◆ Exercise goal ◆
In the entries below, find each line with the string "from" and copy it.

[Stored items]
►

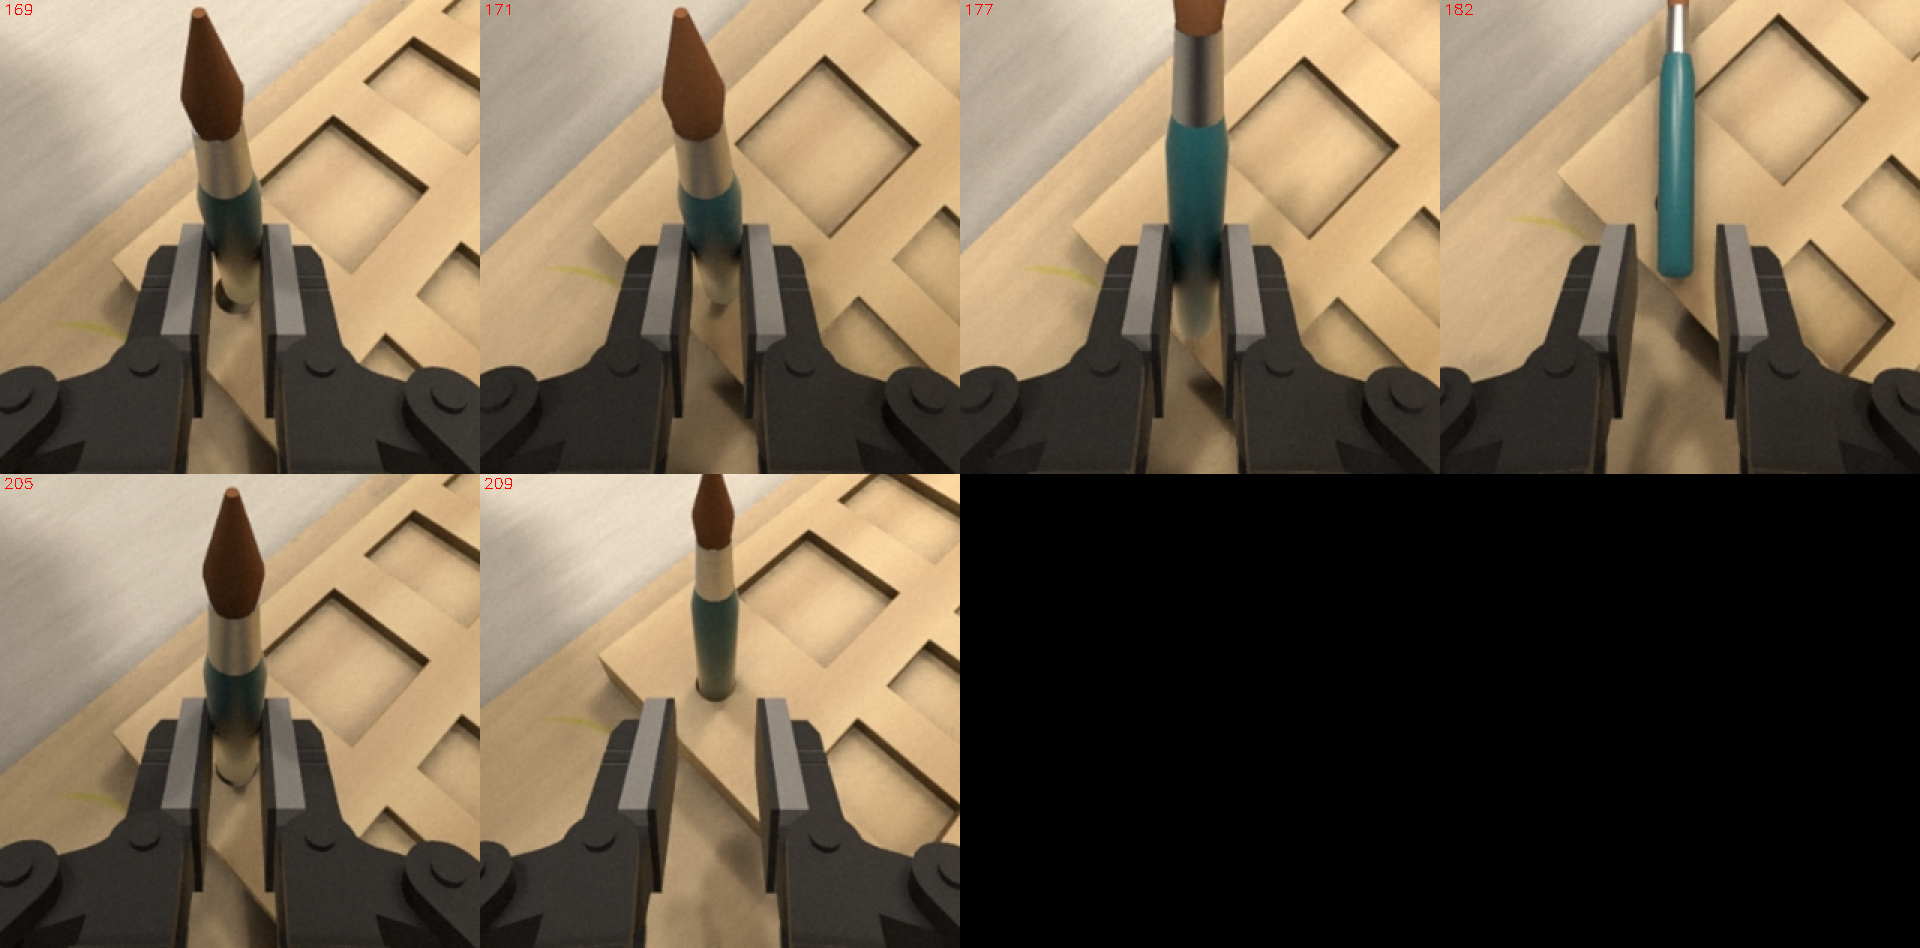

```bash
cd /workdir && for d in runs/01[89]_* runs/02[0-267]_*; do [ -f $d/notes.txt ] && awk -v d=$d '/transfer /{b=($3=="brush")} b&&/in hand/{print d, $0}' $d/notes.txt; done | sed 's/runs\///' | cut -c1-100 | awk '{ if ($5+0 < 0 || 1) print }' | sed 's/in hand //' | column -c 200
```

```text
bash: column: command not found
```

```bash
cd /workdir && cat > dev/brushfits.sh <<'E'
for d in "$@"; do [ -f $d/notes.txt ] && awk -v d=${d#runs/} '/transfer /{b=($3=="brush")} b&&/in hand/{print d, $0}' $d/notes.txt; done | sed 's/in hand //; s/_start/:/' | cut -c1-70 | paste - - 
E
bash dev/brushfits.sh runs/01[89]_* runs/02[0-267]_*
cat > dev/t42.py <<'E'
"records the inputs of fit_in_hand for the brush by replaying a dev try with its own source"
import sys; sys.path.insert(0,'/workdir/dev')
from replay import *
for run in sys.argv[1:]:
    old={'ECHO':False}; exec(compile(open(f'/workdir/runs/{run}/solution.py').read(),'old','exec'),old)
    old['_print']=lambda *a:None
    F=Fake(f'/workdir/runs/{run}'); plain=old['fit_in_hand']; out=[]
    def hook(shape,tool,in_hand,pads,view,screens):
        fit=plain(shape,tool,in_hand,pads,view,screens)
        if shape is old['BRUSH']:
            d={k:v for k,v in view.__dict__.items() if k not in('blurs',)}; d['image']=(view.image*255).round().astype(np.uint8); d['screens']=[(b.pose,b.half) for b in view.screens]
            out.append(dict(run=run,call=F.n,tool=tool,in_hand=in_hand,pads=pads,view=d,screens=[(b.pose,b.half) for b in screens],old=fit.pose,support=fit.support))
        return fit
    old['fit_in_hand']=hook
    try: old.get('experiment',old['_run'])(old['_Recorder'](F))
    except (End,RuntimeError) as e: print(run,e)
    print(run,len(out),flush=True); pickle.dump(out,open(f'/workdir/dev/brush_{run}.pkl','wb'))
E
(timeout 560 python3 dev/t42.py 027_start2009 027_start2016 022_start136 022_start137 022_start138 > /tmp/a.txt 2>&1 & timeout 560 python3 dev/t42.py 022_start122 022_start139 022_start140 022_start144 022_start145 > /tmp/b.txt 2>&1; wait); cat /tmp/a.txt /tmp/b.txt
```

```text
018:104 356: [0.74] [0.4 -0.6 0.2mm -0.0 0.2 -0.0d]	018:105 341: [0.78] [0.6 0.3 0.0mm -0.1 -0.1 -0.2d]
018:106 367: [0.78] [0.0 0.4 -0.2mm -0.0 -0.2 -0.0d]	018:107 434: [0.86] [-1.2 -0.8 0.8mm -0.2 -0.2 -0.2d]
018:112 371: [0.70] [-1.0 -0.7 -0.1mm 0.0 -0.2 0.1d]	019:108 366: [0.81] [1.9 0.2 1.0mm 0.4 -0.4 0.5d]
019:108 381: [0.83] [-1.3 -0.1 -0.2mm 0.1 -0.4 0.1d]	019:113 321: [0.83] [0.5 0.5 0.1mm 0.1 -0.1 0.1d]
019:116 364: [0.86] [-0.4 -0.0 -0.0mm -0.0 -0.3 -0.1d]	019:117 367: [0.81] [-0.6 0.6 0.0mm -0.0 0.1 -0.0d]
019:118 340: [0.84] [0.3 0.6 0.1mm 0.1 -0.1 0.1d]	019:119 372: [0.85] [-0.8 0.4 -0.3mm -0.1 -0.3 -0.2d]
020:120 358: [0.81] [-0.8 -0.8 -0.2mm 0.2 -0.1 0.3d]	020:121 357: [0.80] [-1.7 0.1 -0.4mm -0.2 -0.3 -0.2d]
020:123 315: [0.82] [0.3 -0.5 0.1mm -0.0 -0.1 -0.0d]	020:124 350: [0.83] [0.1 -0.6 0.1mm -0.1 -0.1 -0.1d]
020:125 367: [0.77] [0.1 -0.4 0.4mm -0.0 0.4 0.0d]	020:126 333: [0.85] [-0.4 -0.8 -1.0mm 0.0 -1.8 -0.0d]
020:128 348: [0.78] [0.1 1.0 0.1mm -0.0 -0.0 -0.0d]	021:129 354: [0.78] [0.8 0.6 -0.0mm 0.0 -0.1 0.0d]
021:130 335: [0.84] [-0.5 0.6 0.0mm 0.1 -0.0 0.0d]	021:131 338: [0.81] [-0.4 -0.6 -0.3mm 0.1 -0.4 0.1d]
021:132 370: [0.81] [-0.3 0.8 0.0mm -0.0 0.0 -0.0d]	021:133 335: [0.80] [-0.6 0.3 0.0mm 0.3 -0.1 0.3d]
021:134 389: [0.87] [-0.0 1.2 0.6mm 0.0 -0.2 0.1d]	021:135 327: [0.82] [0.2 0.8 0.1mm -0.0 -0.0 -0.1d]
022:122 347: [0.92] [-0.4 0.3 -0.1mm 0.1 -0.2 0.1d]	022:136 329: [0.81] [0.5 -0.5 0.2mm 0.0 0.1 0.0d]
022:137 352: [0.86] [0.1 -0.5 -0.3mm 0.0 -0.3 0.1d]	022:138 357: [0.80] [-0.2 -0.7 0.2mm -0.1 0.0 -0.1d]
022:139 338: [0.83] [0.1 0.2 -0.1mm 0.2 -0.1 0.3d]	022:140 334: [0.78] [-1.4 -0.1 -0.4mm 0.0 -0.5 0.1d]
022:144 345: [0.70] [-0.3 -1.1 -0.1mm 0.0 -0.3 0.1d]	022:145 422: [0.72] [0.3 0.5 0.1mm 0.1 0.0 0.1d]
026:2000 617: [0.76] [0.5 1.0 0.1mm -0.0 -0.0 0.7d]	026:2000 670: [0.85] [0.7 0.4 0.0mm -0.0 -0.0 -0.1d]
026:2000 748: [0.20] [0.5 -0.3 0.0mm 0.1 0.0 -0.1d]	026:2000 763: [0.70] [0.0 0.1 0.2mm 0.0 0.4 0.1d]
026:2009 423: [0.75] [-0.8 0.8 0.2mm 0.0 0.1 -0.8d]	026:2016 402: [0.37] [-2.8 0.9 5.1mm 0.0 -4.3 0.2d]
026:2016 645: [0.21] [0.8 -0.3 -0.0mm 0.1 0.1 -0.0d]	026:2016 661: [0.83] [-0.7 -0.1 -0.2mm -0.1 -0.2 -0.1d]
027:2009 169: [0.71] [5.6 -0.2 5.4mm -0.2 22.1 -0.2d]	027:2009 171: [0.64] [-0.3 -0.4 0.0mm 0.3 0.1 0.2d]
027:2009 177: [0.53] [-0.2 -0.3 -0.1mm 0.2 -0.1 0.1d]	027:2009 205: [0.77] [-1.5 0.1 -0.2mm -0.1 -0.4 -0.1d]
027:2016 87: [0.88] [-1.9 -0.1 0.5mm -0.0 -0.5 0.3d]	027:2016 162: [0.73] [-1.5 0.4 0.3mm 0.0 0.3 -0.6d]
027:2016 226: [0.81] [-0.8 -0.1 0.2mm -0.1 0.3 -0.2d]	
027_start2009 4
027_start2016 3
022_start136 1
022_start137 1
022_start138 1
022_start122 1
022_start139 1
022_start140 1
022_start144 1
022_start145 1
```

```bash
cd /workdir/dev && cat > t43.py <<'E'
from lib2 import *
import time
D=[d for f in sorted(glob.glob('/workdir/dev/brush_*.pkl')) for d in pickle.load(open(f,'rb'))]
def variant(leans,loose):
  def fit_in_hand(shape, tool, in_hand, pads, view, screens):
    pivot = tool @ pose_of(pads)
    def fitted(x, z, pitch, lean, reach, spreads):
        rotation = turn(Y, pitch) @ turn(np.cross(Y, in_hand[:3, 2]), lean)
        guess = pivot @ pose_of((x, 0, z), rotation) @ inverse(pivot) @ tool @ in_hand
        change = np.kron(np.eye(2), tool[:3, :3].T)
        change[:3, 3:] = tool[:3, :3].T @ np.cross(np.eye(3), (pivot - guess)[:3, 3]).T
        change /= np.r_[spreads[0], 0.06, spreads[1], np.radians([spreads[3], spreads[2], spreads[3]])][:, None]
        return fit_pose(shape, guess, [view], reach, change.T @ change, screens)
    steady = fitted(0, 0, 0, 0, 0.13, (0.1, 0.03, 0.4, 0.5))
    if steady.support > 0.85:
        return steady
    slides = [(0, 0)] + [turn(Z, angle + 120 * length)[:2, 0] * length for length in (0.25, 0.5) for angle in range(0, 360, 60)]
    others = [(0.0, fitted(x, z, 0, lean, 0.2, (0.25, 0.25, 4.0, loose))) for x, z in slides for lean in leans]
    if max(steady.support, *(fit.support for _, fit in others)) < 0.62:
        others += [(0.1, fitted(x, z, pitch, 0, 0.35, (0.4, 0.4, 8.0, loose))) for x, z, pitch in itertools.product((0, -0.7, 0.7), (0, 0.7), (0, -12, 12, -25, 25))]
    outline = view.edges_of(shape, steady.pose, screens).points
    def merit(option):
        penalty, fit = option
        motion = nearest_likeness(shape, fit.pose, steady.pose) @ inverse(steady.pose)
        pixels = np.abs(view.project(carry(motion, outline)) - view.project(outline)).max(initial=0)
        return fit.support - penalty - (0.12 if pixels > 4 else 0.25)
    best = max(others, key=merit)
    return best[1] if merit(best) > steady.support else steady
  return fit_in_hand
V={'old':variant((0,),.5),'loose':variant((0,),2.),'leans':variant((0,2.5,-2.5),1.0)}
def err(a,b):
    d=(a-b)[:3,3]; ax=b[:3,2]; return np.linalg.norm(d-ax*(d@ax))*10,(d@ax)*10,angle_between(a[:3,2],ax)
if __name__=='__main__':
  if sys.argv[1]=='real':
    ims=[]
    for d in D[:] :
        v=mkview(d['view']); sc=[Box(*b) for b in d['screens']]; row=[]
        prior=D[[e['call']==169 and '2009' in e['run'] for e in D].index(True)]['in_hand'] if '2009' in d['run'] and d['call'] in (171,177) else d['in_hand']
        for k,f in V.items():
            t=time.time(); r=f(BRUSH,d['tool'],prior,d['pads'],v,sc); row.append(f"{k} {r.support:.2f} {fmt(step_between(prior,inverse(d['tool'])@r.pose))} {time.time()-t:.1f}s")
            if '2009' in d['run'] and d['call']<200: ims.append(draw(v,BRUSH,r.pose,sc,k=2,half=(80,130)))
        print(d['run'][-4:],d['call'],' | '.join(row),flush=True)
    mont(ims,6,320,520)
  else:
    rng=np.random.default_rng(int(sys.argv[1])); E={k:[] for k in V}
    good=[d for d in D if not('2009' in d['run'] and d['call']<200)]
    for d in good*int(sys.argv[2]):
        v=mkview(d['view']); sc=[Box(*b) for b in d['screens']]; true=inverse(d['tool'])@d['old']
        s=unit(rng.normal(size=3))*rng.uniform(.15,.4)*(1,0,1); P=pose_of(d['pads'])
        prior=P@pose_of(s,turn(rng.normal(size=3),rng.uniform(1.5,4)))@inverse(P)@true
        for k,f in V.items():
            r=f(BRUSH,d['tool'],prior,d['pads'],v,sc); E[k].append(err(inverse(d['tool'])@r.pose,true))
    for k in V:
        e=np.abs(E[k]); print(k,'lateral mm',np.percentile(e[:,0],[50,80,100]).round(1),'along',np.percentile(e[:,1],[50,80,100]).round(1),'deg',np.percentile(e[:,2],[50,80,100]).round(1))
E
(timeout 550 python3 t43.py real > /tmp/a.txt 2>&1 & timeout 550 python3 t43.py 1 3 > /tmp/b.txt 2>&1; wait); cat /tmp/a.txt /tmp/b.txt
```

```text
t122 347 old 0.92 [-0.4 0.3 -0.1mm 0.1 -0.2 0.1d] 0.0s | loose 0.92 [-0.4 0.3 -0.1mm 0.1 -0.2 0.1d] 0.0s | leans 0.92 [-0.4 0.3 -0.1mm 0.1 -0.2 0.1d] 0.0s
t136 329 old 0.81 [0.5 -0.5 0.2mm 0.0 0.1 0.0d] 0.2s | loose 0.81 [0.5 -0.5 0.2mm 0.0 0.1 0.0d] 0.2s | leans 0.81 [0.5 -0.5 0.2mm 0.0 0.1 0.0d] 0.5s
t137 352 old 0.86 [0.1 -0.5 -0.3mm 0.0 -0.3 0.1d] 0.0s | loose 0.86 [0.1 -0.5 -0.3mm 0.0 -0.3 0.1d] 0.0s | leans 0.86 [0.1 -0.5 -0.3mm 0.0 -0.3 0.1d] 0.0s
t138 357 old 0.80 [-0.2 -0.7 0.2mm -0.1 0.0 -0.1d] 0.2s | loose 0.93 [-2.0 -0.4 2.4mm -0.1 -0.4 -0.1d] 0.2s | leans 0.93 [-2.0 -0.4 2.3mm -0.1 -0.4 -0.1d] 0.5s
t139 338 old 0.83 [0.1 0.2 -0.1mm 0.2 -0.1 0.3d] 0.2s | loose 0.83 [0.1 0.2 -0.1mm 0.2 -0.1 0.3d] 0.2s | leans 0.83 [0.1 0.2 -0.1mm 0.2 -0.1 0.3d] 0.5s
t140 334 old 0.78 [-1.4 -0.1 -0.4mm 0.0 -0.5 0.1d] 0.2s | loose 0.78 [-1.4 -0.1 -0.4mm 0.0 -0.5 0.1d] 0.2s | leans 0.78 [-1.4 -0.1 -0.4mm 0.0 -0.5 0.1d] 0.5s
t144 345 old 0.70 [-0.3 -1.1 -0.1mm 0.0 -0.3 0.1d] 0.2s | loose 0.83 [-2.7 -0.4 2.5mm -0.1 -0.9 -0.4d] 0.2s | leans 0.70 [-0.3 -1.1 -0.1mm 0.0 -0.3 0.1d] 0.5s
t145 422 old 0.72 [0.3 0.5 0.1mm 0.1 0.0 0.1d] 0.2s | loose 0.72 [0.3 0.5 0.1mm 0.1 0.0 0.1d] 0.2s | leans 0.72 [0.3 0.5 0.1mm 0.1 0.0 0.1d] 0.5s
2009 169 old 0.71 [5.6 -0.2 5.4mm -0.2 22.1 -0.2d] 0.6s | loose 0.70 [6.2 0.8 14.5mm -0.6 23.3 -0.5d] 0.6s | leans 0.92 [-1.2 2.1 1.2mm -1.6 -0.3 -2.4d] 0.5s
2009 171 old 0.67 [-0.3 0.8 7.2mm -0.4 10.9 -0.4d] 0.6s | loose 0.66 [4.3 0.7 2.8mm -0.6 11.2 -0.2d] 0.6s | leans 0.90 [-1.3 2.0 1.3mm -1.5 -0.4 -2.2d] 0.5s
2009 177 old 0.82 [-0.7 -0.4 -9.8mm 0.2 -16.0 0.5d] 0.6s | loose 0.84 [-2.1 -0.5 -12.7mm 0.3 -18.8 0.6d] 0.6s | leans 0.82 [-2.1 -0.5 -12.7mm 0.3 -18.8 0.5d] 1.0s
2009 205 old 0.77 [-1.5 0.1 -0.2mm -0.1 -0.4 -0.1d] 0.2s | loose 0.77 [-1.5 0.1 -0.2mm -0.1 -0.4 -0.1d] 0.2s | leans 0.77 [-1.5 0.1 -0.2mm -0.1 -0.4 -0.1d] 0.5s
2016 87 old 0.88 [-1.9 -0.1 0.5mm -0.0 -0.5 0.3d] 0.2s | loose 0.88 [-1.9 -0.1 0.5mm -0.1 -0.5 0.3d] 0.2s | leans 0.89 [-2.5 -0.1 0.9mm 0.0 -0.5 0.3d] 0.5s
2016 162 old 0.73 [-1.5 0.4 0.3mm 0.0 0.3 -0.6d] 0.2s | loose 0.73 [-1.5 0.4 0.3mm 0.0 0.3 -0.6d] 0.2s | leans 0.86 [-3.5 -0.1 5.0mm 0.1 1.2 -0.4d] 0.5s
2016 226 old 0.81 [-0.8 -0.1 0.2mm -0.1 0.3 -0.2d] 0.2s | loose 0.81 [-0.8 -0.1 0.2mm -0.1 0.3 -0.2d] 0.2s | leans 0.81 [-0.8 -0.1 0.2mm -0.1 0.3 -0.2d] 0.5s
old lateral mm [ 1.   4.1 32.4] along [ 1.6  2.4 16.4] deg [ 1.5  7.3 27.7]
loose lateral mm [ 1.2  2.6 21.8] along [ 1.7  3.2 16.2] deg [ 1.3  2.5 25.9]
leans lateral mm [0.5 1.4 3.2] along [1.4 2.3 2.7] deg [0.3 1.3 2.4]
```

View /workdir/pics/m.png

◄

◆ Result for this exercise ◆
from replay import *
from lib2 import *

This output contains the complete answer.